White balance is a difficult concept; but it’s one that can really save your bacon when your photos just don’t look right. All it takes is a bit of background and an understanding of how your camera operates, and the properties of light.
Let’s start with the light part. All types of light give off different colors (really!). For a good example, consider the difference between the type of light given off on a sunny day compared to the light given off by streetlights at night. In fact, all types of light give of a type of “color cast” or color temperature, which can affect your images.
So why don’t you notice this all the time? It’s because your brain is pretty smart, as the color of light changes, your brain takes in the information and converts everything to the right color.
For the most part, your camera is pretty smart too; it takes a look at the scene and the colors and adjusts accordingly so everything is the correct color. But, like most things your camera is not perfect, sometimes you need to intervene.
Different types of light operate on different “waves” and give off different colors. Think of how different things look in the middle of the day versus right around sunset – it’s a whole different temperature (so may affect how your kid’s photos turn out).

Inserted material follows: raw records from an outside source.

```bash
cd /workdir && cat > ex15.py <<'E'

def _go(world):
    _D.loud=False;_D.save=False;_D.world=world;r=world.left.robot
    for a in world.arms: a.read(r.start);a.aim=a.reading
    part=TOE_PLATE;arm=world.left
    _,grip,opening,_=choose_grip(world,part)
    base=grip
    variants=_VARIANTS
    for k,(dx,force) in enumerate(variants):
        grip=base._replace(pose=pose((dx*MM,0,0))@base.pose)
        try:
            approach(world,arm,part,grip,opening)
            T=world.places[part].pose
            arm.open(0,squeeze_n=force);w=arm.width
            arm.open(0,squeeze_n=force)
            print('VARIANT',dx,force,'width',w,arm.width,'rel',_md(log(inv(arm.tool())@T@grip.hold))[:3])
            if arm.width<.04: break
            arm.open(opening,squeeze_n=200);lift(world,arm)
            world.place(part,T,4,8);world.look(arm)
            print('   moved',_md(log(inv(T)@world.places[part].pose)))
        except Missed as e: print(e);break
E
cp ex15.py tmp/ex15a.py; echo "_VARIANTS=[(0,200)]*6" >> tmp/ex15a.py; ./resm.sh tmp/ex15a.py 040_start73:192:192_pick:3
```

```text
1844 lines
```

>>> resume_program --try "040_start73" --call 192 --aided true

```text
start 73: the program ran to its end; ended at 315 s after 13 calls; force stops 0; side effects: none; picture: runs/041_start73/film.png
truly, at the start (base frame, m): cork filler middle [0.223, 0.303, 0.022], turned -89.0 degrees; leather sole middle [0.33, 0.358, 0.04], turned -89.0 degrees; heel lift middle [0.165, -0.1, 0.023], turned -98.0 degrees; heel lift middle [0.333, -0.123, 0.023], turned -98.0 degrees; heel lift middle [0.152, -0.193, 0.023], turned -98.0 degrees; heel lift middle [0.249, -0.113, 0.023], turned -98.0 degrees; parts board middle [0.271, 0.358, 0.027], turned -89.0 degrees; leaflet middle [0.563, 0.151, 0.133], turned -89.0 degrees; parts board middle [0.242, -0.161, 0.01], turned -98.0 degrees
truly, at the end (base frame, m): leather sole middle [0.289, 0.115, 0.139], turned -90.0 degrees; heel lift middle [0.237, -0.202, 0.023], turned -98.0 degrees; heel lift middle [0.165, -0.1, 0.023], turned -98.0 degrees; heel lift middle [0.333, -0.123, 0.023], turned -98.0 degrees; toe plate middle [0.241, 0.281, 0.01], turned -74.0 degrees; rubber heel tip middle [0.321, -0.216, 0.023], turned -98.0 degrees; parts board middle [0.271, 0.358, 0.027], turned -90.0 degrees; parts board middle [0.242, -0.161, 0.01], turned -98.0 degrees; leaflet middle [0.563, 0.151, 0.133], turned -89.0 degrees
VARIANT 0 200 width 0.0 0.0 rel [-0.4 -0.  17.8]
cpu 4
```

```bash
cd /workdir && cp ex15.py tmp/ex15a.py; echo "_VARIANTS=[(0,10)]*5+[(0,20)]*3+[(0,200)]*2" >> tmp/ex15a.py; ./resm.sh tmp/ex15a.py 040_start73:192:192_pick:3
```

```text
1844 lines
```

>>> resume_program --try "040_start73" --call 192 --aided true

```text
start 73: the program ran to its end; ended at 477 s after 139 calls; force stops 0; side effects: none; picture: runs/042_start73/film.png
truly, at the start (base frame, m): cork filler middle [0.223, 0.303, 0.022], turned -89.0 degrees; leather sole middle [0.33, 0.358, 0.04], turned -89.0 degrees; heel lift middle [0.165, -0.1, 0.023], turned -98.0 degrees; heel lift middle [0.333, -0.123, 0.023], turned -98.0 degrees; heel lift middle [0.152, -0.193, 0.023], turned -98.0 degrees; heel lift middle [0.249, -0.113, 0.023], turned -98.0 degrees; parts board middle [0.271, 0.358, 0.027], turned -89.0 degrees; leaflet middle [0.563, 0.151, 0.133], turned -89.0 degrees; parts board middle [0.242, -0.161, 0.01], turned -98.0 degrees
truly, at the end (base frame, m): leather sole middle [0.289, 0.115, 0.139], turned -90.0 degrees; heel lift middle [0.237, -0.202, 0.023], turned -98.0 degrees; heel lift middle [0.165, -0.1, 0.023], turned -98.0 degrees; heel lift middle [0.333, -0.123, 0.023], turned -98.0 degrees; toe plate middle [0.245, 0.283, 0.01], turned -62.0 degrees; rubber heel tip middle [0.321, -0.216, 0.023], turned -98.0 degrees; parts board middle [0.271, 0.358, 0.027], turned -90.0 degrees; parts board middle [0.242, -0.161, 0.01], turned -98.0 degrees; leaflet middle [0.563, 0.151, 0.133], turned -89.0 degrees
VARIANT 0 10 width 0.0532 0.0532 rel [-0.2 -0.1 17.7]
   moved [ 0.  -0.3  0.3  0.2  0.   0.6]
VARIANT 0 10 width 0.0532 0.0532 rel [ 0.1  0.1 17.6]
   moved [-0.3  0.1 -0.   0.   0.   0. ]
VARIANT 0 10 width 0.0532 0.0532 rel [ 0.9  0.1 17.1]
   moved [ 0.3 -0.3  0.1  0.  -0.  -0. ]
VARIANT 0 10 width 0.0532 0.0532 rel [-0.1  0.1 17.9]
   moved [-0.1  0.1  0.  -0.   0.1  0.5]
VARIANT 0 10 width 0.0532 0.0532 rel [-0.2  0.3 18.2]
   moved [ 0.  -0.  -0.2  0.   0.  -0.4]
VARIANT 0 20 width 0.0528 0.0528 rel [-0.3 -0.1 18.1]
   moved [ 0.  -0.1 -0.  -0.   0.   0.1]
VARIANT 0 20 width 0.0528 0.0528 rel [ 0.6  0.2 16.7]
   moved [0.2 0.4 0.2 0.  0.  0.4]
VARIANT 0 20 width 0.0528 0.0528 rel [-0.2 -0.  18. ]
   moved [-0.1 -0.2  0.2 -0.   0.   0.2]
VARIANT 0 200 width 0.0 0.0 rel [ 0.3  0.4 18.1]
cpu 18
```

So, when you take photos these qualities of light can affect how your photo turns out by giving your image a cast of color. You’ve probably noticed it before on the occasions where your camera can’t compensate. Here are a few examples:
– Images taken in mid-day turn out cool
– Snow photos have a bluish cast
– Indoor photos are orangey
– Flash photos are cool, blue-white
So, what you need to learn is how to correct white balance issues should they arise.
Your camera comes equipped with automatic white balance settings, but it’s not perfect. It also has a variety of settings that you can choose: dusk, fluorescent, shade, etc. You can try these settings when your images have the wrong color temperature – but the best route is to learn how to set a custom white balance. Here’s how:
– Where you are planning to take your shot, take a photo of a white/grey card (available on Amazon for under $10), or a piece of white paper.
– Head to your camera’s menu and look for “Custom White Balance” – which will lead you back to your images, choose the one you just took.
– Finally, in your white balance settings, choose the custom setting.
– Make sure you turn it off or reset it when you change scenes!
Give it a try – you’ll find that your whites turn out whiter, and your colors are truer – resulting in better kid’s photos (and hopefully more images that turn out the way you want them to).